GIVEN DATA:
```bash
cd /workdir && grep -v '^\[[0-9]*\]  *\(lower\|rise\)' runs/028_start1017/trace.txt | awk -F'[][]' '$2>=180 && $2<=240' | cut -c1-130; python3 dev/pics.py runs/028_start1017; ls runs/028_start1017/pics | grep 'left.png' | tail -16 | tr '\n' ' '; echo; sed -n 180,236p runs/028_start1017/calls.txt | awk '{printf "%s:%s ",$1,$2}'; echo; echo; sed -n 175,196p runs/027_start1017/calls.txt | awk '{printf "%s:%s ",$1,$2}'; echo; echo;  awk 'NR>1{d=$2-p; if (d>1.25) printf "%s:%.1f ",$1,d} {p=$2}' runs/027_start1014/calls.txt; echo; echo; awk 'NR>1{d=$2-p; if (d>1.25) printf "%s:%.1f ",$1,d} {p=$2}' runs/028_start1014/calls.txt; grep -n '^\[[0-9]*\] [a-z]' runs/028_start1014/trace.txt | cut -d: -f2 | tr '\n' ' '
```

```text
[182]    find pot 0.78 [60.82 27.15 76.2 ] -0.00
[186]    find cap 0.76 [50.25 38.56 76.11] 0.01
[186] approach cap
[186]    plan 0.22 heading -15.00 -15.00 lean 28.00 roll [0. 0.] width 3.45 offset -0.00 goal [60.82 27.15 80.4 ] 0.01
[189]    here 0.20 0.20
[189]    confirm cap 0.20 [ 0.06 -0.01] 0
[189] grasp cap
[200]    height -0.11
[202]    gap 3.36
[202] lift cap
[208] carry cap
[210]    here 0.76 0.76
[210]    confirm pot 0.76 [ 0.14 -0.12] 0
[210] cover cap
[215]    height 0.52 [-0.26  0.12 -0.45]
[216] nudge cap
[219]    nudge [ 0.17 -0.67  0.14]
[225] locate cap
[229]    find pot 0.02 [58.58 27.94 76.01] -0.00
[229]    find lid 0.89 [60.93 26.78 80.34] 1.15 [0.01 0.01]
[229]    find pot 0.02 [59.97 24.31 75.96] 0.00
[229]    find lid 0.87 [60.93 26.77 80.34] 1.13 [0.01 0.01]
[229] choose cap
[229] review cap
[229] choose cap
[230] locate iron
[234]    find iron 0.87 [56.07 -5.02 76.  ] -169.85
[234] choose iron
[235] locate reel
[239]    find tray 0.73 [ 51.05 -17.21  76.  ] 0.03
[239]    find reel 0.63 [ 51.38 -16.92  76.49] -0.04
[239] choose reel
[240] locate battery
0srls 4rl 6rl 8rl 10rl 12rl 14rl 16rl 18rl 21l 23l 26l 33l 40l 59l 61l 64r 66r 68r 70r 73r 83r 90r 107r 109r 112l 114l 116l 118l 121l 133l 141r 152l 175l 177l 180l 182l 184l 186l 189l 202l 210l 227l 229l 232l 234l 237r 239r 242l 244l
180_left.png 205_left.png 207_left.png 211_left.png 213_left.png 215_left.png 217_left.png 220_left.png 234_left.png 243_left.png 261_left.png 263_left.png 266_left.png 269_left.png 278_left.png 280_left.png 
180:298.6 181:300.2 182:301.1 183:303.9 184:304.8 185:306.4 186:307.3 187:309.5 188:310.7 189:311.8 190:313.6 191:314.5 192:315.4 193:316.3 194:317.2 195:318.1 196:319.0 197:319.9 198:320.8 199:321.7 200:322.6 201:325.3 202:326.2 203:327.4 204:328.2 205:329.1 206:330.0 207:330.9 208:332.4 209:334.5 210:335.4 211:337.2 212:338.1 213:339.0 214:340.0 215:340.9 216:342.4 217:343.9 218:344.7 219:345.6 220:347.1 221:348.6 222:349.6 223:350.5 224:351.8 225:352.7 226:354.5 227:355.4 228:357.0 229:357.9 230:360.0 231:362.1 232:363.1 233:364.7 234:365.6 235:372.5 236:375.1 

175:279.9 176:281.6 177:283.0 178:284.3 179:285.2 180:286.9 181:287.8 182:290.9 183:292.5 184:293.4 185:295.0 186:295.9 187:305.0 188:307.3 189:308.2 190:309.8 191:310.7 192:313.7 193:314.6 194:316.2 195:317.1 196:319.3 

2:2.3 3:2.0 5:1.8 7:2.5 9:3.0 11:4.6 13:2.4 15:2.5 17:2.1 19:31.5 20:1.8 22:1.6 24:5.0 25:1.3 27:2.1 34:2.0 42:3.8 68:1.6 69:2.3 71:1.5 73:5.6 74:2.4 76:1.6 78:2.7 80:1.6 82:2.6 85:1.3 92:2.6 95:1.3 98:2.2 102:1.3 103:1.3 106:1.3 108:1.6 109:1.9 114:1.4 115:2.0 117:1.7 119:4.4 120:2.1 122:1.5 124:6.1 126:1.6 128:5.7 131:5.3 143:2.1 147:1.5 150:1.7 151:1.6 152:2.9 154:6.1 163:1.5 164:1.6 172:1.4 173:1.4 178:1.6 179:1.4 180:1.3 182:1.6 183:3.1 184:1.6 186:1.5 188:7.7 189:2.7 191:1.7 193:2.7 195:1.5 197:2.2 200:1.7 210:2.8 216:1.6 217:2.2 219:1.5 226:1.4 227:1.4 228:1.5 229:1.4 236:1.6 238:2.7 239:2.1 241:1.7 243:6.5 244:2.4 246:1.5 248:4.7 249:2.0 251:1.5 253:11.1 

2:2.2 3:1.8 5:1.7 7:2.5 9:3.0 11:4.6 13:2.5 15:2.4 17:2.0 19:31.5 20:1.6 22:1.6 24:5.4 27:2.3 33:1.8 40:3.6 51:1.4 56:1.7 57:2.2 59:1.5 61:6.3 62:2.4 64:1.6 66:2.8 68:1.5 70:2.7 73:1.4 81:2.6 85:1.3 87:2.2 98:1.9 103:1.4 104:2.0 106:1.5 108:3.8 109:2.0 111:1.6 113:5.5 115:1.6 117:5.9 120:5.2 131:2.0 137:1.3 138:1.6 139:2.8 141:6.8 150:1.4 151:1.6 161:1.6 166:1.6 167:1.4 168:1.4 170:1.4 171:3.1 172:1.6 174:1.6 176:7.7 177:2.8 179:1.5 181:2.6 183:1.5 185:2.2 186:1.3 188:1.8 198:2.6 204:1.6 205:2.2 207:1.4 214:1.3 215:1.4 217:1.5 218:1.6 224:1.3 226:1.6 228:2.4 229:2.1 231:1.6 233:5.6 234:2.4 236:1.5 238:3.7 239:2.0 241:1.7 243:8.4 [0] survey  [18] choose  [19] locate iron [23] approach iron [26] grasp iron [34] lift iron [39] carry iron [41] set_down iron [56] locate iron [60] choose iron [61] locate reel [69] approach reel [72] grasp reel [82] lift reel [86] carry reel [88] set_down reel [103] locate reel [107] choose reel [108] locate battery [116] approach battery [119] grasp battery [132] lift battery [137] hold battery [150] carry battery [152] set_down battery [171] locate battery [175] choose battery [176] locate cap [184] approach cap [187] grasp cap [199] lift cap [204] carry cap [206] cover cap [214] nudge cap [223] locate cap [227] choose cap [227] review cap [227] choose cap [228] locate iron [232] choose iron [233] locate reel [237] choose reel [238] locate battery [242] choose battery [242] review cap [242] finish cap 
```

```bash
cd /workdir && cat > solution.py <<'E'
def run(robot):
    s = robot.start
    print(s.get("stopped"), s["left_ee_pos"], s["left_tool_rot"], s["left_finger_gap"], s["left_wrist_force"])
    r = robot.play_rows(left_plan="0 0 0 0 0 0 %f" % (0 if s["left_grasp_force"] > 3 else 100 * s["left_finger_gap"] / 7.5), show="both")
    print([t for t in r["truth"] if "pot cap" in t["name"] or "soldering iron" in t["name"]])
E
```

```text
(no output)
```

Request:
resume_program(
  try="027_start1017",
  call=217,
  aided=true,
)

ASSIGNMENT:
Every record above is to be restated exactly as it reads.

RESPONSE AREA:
```bash
cd /workdir && grep -v '^\[[0-9]*\]  *\(lower\|rise\)' runs/028_start1017/trace.txt | awk -F'[][]' '$2>=180 && $2<=240' | cut -c1-130; python3 dev/pics.py runs/028_start1017; ls runs/028_start1017/pics | grep 'left.png' | tail -16 | tr '\n' ' '; echo; sed -n 180,236p runs/028_start1017/calls.txt | awk '{printf "%s:%s ",$1,$2}'; echo; echo; sed -n 175,196p runs/027_start1017/calls.txt | awk '{printf "%s:%s ",$1,$2}'; echo; echo;  awk 'NR>1{d=$2-p; if (d>1.25) printf "%s:%.1f ",$1,d} {p=$2}' runs/027_start1014/calls.txt; echo; echo; awk 'NR>1{d=$2-p; if (d>1.25) printf "%s:%.1f ",$1,d} {p=$2}' runs/028_start1014/calls.txt; grep -n '^\[[0-9]*\] [a-z]' runs/028_start1014/trace.txt | cut -d: -f2 | tr '\n' ' '
```

```text
[182]    find pot 0.78 [60.82 27.15 76.2 ] -0.00
[186]    find cap 0.76 [50.25 38.56 76.11] 0.01
[186] approach cap
[186]    plan 0.22 heading -15.00 -15.00 lean 28.00 roll [0. 0.] width 3.45 offset -0.00 goal [60.82 27.15 80.4 ] 0.01
[189]    here 0.20 0.20
[189]    confirm cap 0.20 [ 0.06 -0.01] 0
[189] grasp cap
[200]    height -0.11
[202]    gap 3.36
[202] lift cap
[208] carry cap
[210]    here 0.76 0.76
[210]    confirm pot 0.76 [ 0.14 -0.12] 0
[210] cover cap
[215]    height 0.52 [-0.26  0.12 -0.45]
[216] nudge cap
[219]    nudge [ 0.17 -0.67  0.14]
[225] locate cap
[229]    find pot 0.02 [58.58 27.94 76.01] -0.00
[229]    find lid 0.89 [60.93 26.78 80.34] 1.15 [0.01 0.01]
[229]    find pot 0.02 [59.97 24.31 75.96] 0.00
[229]    find lid 0.87 [60.93 26.77 80.34] 1.13 [0.01 0.01]
[229] choose cap
[229] review cap
[229] choose cap
[230] locate iron
[234]    find iron 0.87 [56.07 -5.02 76.  ] -169.85
[234] choose iron
[235] locate reel
[239]    find tray 0.73 [ 51.05 -17.21  76.  ] 0.03
[239]    find reel 0.63 [ 51.38 -16.92  76.49] -0.04
[239] choose reel
[240] locate battery
0srls 4rl 6rl 8rl 10rl 12rl 14rl 16rl 18rl 21l 23l 26l 33l 40l 59l 61l 64r 66r 68r 70r 73r 83r 90r 107r 109r 112l 114l 116l 118l 121l 133l 141r 152l 175l 177l 180l 182l 184l 186l 189l 202l 210l 227l 229l 232l 234l 237r 239r 242l 244l
180_left.png 205_left.png 207_left.png 211_left.png 213_left.png 215_left.png 217_left.png 220_left.png 234_left.png 243_left.png 261_left.png 263_left.png 266_left.png 269_left.png 278_left.png 280_left.png 
180:298.6 181:300.2 182:301.1 183:303.9 184:304.8 185:306.4 186:307.3 187:309.5 188:310.7 189:311.8 190:313.6 191:314.5 192:315.4 193:316.3 194:317.2 195:318.1 196:319.0 197:319.9 198:320.8 199:321.7 200:322.6 201:325.3 202:326.2 203:327.4 204:328.2 205:329.1 206:330.0 207:330.9 208:332.4 209:334.5 210:335.4 211:337.2 212:338.1 213:339.0 214:340.0 215:340.9 216:342.4 217:343.9 218:344.7 219:345.6 220:347.1 221:348.6 222:349.6 223:350.5 224:351.8 225:352.7 226:354.5 227:355.4 228:357.0 229:357.9 230:360.0 231:362.1 232:363.1 233:364.7 234:365.6 235:372.5 236:375.1 

175:279.9 176:281.6 177:283.0 178:284.3 179:285.2 180:286.9 181:287.8 182:290.9 183:292.5 184:293.4 185:295.0 186:295.9 187:305.0 188:307.3 189:308.2 190:309.8 191:310.7 192:313.7 193:314.6 194:316.2 195:317.1 196:319.3 

2:2.3 3:2.0 5:1.8 7:2.5 9:3.0 11:4.6 13:2.4 15:2.5 17:2.1 19:31.5 20:1.8 22:1.6 24:5.0 25:1.3 27:2.1 34:2.0 42:3.8 68:1.6 69:2.3 71:1.5 73:5.6 74:2.4 76:1.6 78:2.7 80:1.6 82:2.6 85:1.3 92:2.6 95:1.3 98:2.2 102:1.3 103:1.3 106:1.3 108:1.6 109:1.9 114:1.4 115:2.0 117:1.7 119:4.4 120:2.1 122:1.5 124:6.1 126:1.6 128:5.7 131:5.3 143:2.1 147:1.5 150:1.7 151:1.6 152:2.9 154:6.1 163:1.5 164:1.6 172:1.4 173:1.4 178:1.6 179:1.4 180:1.3 182:1.6 183:3.1 184:1.6 186:1.5 188:7.7 189:2.7 191:1.7 193:2.7 195:1.5 197:2.2 200:1.7 210:2.8 216:1.6 217:2.2 219:1.5 226:1.4 227:1.4 228:1.5 229:1.4 236:1.6 238:2.7 239:2.1 241:1.7 243:6.5 244:2.4 246:1.5 248:4.7 249:2.0 251:1.5 253:11.1 

2:2.2 3:1.8 5:1.7 7:2.5 9:3.0 11:4.6 13:2.5 15:2.4 17:2.0 19:31.5 20:1.6 22:1.6 24:5.4 27:2.3 33:1.8 40:3.6 51:1.4 56:1.7 57:2.2 59:1.5 61:6.3 62:2.4 64:1.6 66:2.8 68:1.5 70:2.7 73:1.4 81:2.6 85:1.3 87:2.2 98:1.9 103:1.4 104:2.0 106:1.5 108:3.8 109:2.0 111:1.6 113:5.5 115:1.6 117:5.9 120:5.2 131:2.0 137:1.3 138:1.6 139:2.8 141:6.8 150:1.4 151:1.6 161:1.6 166:1.6 167:1.4 168:1.4 170:1.4 171:3.1 172:1.6 174:1.6 176:7.7 177:2.8 179:1.5 181:2.6 183:1.5 185:2.2 186:1.3 188:1.8 198:2.6 204:1.6 205:2.2 207:1.4 214:1.3 215:1.4 217:1.5 218:1.6 224:1.3 226:1.6 228:2.4 229:2.1 231:1.6 233:5.6 234:2.4 236:1.5 238:3.7 239:2.0 241:1.7 243:8.4 [0] survey  [18] choose  [19] locate iron [23] approach iron [26] grasp iron [34] lift iron [39] carry iron [41] set_down iron [56] locate iron [60] choose iron [61] locate reel [69] approach reel [72] grasp reel [82] lift reel [86] carry reel [88] set_down reel [103] locate reel [107] choose reel [108] locate battery [116] approach battery [119] grasp battery [132] lift battery [137] hold battery [150] carry battery [152] set_down battery [171] locate battery [175] choose battery [176] locate cap [184] approach cap [187] grasp cap [199] lift cap [204] carry cap [206] cover cap [214] nudge cap [223] locate cap [227] choose cap [227] review cap [227] choose cap [228] locate iron [232] choose iron [233] locate reel [237] choose reel [238] locate battery [242] choose battery [242] review cap [242] finish cap 
```

```bash
cd /workdir && cat > solution.py <<'E'
def run(robot):
    s = robot.start
    print(s.get("stopped"), s["left_ee_pos"], s["left_tool_rot"], s["left_finger_gap"], s["left_wrist_force"])
    r = robot.play_rows(left_plan="0 0 0 0 0 0 %f" % (0 if s["left_grasp_force"] > 3 else 100 * s["left_finger_gap"] / 7.5), show="both")
    print([t for t in r["truth"] if "pot cap" in t["name"] or "soldering iron" in t["name"]])
E
```

```text
(no output)
```

Request:
resume_program(
  try="027_start1017",
  call=217,
  aided=true,
)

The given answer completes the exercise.